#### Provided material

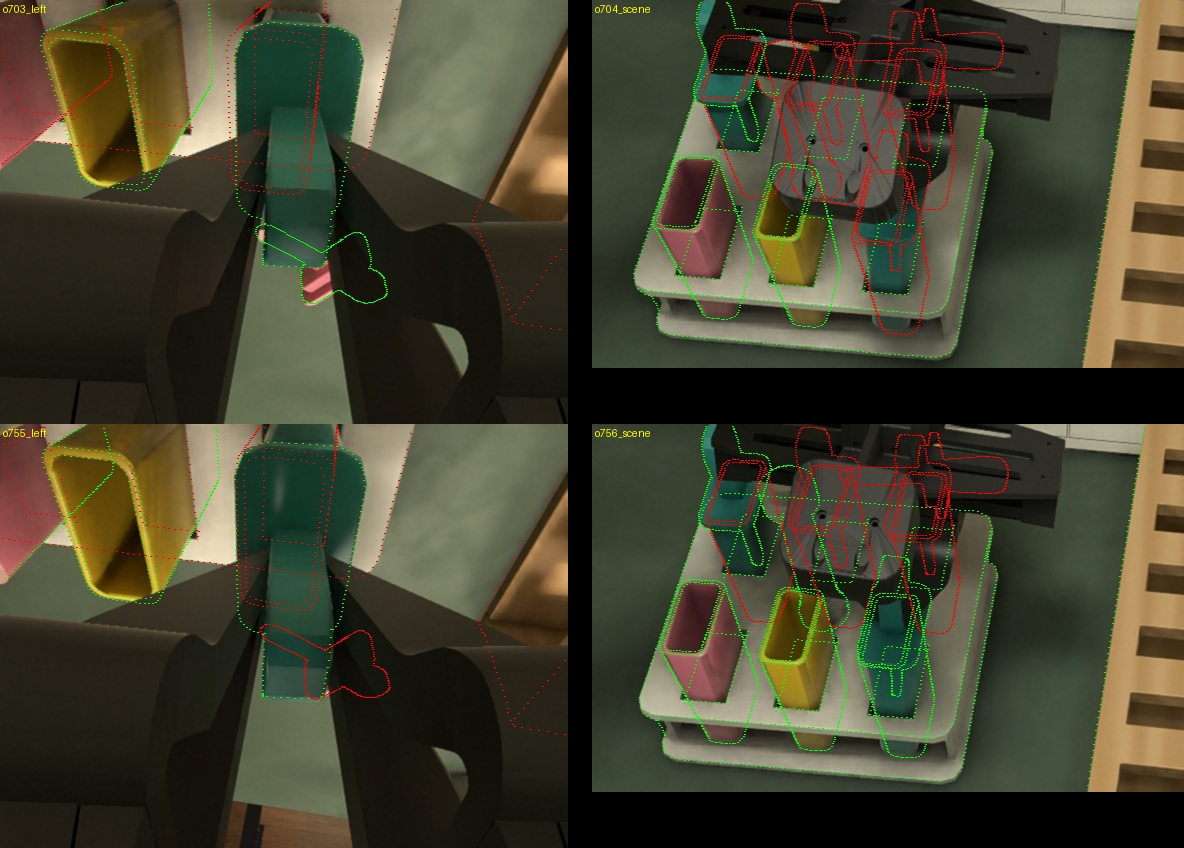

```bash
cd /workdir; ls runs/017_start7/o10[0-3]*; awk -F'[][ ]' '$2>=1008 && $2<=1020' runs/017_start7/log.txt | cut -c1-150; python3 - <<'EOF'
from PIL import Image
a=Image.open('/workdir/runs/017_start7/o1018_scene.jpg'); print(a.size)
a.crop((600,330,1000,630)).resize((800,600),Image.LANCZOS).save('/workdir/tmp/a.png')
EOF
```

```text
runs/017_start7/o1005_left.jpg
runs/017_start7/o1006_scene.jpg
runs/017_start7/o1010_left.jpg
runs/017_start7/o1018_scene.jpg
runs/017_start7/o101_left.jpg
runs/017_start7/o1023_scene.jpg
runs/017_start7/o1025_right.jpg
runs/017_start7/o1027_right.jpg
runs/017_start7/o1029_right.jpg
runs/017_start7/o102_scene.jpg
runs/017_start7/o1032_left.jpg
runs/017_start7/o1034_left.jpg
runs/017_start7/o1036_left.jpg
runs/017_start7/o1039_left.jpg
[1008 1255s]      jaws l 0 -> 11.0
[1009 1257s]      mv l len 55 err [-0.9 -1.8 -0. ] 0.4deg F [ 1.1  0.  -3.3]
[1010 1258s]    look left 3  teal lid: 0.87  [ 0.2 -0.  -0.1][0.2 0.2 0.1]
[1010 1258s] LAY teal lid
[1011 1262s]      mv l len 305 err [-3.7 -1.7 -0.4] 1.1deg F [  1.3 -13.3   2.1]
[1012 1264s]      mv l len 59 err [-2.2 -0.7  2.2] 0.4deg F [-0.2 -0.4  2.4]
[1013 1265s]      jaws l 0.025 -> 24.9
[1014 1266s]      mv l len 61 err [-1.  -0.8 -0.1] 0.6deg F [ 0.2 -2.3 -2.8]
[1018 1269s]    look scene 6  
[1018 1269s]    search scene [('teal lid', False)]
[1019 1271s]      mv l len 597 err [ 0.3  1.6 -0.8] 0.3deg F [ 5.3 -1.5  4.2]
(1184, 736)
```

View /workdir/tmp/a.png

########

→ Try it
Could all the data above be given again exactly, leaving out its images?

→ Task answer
```bash
cd /workdir; ls runs/017_start7/o10[0-3]*; awk -F'[][ ]' '$2>=1008 && $2<=1020' runs/017_start7/log.txt | cut -c1-150; python3 - <<'EOF'
from PIL import Image
a=Image.open('/workdir/runs/017_start7/o1018_scene.jpg'); print(a.size)
a.crop((600,330,1000,630)).resize((800,600),Image.LANCZOS).save('/workdir/tmp/a.png')
EOF
```

```text
runs/017_start7/o1005_left.jpg
runs/017_start7/o1006_scene.jpg
runs/017_start7/o1010_left.jpg
runs/017_start7/o1018_scene.jpg
runs/017_start7/o101_left.jpg
runs/017_start7/o1023_scene.jpg
runs/017_start7/o1025_right.jpg
runs/017_start7/o1027_right.jpg
runs/017_start7/o1029_right.jpg
runs/017_start7/o102_scene.jpg
runs/017_start7/o1032_left.jpg
runs/017_start7/o1034_left.jpg
runs/017_start7/o1036_left.jpg
runs/017_start7/o1039_left.jpg
[1008 1255s]      jaws l 0 -> 11.0
[1009 1257s]      mv l len 55 err [-0.9 -1.8 -0. ] 0.4deg F [ 1.1  0.  -3.3]
[1010 1258s]    look left 3  teal lid: 0.87  [ 0.2 -0.  -0.1][0.2 0.2 0.1]
[1010 1258s] LAY teal lid
[1011 1262s]      mv l len 305 err [-3.7 -1.7 -0.4] 1.1deg F [  1.3 -13.3   2.1]
[1012 1264s]      mv l len 59 err [-2.2 -0.7  2.2] 0.4deg F [-0.2 -0.4  2.4]
[1013 1265s]      jaws l 0.025 -> 24.9
[1014 1266s]      mv l len 61 err [-1.  -0.8 -0.1] 0.6deg F [ 0.2 -2.3 -2.8]
[1018 1269s]    look scene 6  
[1018 1269s]    search scene [('teal lid', False)]
[1019 1271s]      mv l len 597 err [ 0.3  1.6 -0.8] 0.3deg F [ 5.3 -1.5  4.2]
(1184, 736)
```

View /workdir/tmp/a.png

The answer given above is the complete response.